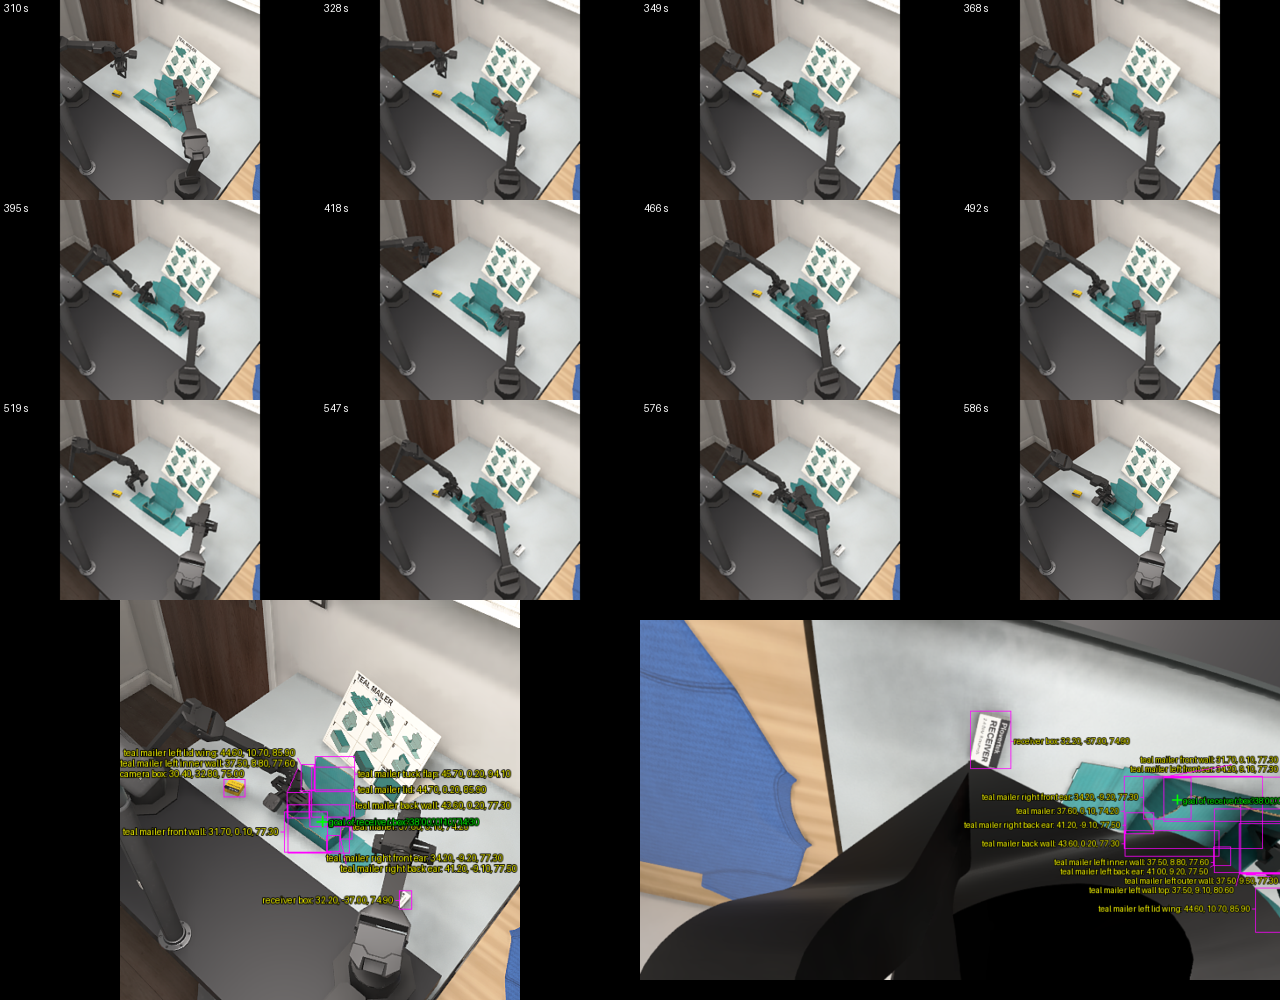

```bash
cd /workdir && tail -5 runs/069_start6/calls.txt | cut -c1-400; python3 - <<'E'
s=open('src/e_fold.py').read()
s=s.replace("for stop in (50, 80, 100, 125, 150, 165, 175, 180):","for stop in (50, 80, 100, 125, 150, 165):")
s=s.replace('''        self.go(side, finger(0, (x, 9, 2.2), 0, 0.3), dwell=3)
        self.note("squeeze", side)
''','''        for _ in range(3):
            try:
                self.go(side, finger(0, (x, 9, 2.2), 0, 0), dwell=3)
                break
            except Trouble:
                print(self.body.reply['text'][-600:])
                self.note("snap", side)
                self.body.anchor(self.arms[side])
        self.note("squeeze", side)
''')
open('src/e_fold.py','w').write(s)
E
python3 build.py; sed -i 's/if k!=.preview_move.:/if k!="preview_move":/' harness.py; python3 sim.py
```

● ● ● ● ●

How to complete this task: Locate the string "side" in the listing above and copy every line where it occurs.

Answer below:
s=s.replace('''        self.go(side, finger(0, (x, 9, 2.2), 0, 0.3), dwell=3)
        self.note("squeeze", side)
                self.go(side, finger(0, (x, 9, 2.2), 0, 0), dwell=3)
                self.note("snap", side)
                self.body.anchor(self.arms[side])
        self.note("squeeze", side)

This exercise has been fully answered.